I'm going to use "H/block" to mean "hash block calculations per block of memory". This is how many hash blocks are calculated to output a hash.

I'm getting confused by this definition. For the BalloonCore function, there's 1 hash function call for the Expand phase and 2 for the Mix phase per Balloon block of memory.

With prefix MAC, the key is getting padded to the block size, meaning each hash function call is actually 2 internal blocks. With HMAC, there are 2 calls to the hash function, each doing 2 internal blocks because the key is again padded to the block size.

So, where is the 3 vs 4 H/block distinction coming from? Is it to do with caching the key? But then prefix MAC should also be 4 because the key takes up its own block to induce a random IV.

Sc00bz commented 2 months ago

Is it to do with caching the key?

Yes. These numbers are what an attacker needs to do. A defender can do the same but it's not necessary. Although this will cause the defender to waste power and time. Or worse like with CVE-2013-1443. It was a PBKDF2 implementation that didn't use cached HMAC and needed to do 4+ blocks every iteration instead of 2+ blocks to add the key then 2 blocks every iteration (the CVE was DoS with long passwords because it needed to hash a long password every iteration).


current = H(pad_block(key) || previous || current || rand1 || rand2 || rand3 || LE64(counter++))

pad_block(key) is one block but can be cached thus counts as 0.

previous || current, rand1 || rand2, and rand3 || LE64(counter++) are one block each (SHA-256, SHA-512 or others but not all hashes work this way). Thus 3 blocks.

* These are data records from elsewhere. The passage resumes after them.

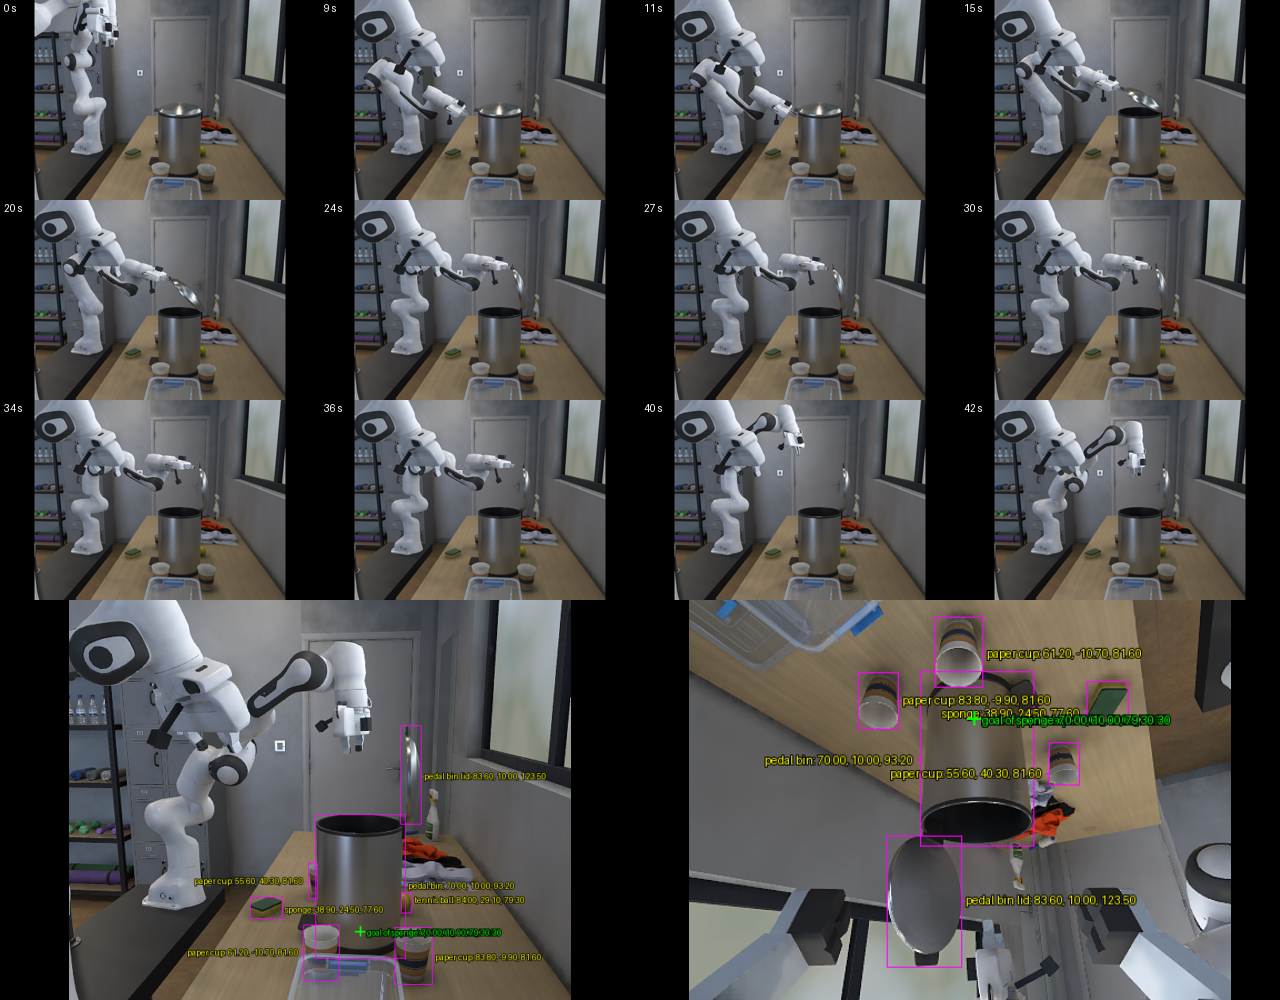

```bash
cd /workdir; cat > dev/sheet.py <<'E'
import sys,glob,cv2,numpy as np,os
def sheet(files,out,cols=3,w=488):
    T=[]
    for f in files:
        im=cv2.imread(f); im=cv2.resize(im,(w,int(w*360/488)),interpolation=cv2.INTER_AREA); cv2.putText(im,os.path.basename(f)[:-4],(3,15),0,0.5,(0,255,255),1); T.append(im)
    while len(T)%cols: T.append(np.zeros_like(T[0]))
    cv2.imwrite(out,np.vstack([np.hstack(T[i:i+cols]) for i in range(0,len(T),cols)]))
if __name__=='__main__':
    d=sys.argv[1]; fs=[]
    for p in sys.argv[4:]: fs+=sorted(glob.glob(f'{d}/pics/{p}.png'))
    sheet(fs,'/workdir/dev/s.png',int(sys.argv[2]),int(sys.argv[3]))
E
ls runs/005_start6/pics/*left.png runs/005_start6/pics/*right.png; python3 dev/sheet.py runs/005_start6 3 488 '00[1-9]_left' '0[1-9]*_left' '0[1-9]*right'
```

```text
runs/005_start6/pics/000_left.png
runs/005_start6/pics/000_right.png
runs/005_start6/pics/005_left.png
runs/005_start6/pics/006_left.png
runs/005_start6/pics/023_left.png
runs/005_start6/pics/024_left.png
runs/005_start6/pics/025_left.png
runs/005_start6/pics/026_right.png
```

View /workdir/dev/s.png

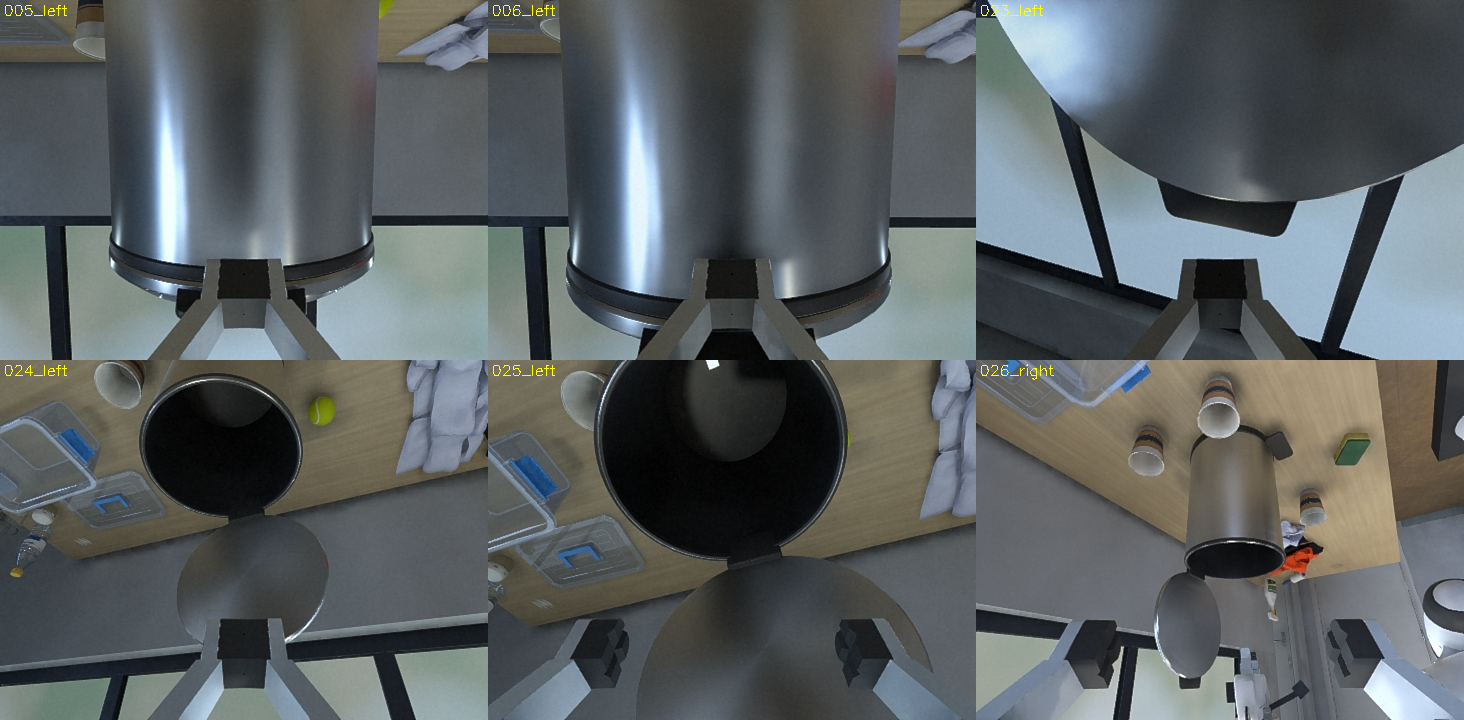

current = HMAC(key, || previous || current || rand1 || rand2 || rand3 || LE64(counter++))

Which is:

if (len(key) > block_size) key = H(key)
inner   = H((pad_block(key) ^ inner_pad) || previous || current || rand1 || rand2 || rand3 || LE64(counter++))
current = H((pad_block(key) ^ outer_pad) || inner)

(pad_block(key) ^ inner_pad) and (pad_block(key) ^ outer_pad) are one block each but can be cached thus counts as 0.

previous || current, rand1 || rand2, rand3 || LE64(counter++), and inner are one block each. Thus 4 blocks.


Oh right, an attacker doesn't need to calculate the random offsets because 6-12 bytes of bandwidth is much cheaper than a hash calculation. So the attacker caches these too.

samuel-lucas6 commented 2 months ago

Appreciate it. That makes sense. Not sure how I didn't see that; think I was distracted by the non-mixing parts. I'll add the 4 H/block numbers to the document for HMAC-SHA256/HMAC-SHA512.